Sherif Abdou: So thank you, Jenny. Nice to meet you. Tell David and say hi. So the delegated lives are now, like I said, is about 20%. We are targeting to reach about, I want to say, 30%, 35%. Pretty much all the new contracts that we signed, like with SCAN and others, are fully delegated. So a lot of that growth and Humana that we signed in Nevada, that’s fully delegated. So all this will come in with fully delegated and we’re hoping to grow those. We are in discussion with United, Aetna and Centene to convert, and that would be the other 60% of lives that we have. That then we will head to 90% mark. So that is the trajectory that we have.
Jenny Shen: Okay. That sounds great. And then just on the ACO REACH side of the business, I think you’ve mentioned before that they generally start out with lower margins than MA, but they ramp up to be equal or even better. Just any thoughts on that opportunity and the timeline to ramping?
Bill Bettermann: Jenny, this is Bill. So actually, some of the recent data that we’ve seen is that even overall, the new lives coming in on ACO REACH are actually quite profitable. But as we see over time, they continue to grow just like our Medicare Advantage lives. So we actually see a very nice pop with our new ACO REACH lives as well as those persistent ACO REACH lives that we will see in the coming years.
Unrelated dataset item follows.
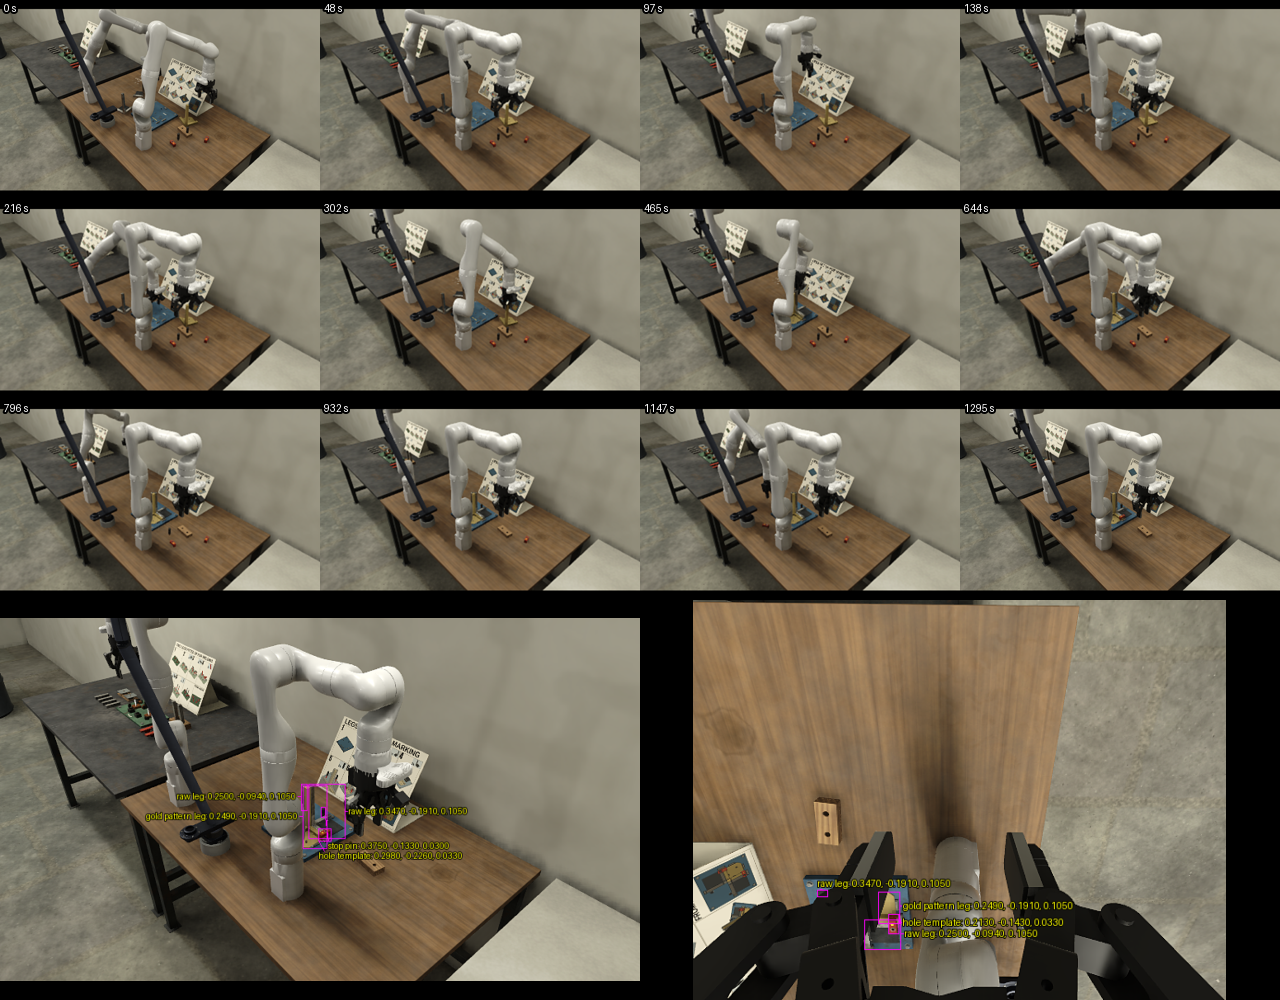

Jenny Shen: Okay. Great. And just the last one for me. Any thoughts on the current utilization trends? And any details in terms of like inpatient versus outpatient utilization, and maybe some thoughts on GLP-1? Thanks.
Amir Bacchus: Hi, Jenny. Dr. Bacchus here. So as far as we said, I mean we’ve actually been able to bend that cost curve down. We were down by 2% over this last year with the expenditures of people who we’re very, very concerned with. So jumping right to the GLP-1 question. Yes, we do have patients that are utilizing GLP-1s, but we’re also seeing clinical improvements in regards to cardiovascular disease and the other things that we use GLP-1s for, not necessarily just for blood sugar alone. It is nice to see that for our population being senior populations, it’s not necessarily something that you see like in commercial populations where a lot of people are using GLP-1 for potential weight loss and things like that. So we are a little bit, I’ll say covered with our senior populations that we manage.
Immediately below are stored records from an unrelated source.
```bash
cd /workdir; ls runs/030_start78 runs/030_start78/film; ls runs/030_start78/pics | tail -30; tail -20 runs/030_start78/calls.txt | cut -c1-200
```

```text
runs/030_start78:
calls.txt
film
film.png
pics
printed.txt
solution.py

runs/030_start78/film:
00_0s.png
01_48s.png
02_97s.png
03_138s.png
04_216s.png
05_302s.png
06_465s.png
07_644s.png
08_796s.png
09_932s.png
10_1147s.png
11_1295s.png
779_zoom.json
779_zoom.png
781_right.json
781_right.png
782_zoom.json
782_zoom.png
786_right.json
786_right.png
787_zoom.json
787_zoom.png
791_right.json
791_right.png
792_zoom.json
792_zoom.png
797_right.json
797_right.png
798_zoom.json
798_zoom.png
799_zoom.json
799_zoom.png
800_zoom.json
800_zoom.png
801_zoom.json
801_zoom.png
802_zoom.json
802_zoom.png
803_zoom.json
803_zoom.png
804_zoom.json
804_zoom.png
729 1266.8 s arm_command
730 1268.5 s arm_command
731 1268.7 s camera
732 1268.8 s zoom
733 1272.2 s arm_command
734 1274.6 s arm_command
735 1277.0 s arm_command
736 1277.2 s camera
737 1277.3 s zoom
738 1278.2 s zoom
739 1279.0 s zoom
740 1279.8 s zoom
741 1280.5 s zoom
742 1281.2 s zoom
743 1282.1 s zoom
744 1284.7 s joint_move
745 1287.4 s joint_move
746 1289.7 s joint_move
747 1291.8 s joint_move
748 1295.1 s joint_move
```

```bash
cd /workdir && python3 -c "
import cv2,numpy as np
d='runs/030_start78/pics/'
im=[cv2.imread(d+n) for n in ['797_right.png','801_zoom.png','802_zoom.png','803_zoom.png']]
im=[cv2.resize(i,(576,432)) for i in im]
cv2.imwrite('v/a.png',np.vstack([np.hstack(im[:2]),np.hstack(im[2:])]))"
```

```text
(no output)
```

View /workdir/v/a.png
From an inpatient standpoint and things like that, we continue to do and work with our plans. We are able to do concurrent review, especially on not only those delegated lives but also we do have some UM opportunities where we’re not fully delegated. So we’ll continue to do that as well and work with our plans to improve inpatient utilization, whether it’s direct hospitalization or even post-acute. So those are all things that we look at as well as being able to risk stratify our population very, very well to understand who are those populations at risk that are very high-cost, high-risk, rising risk populations so that our care management teams are working directly with not only our CMOs in our markets, but directly with our providers and patients to maximize their care and access.
So these are all things that we do collectively to drive down that medical expense, and we have some real good actions going forward into ’24.
Sherif Abdou: Ryan, by the way, the question about the age, the average age of the persistent life is 73 years old.
Operator: This concludes our question-and-answer session. I would like to turn the conference over to Dr. Sherif Abdou for any closing remarks.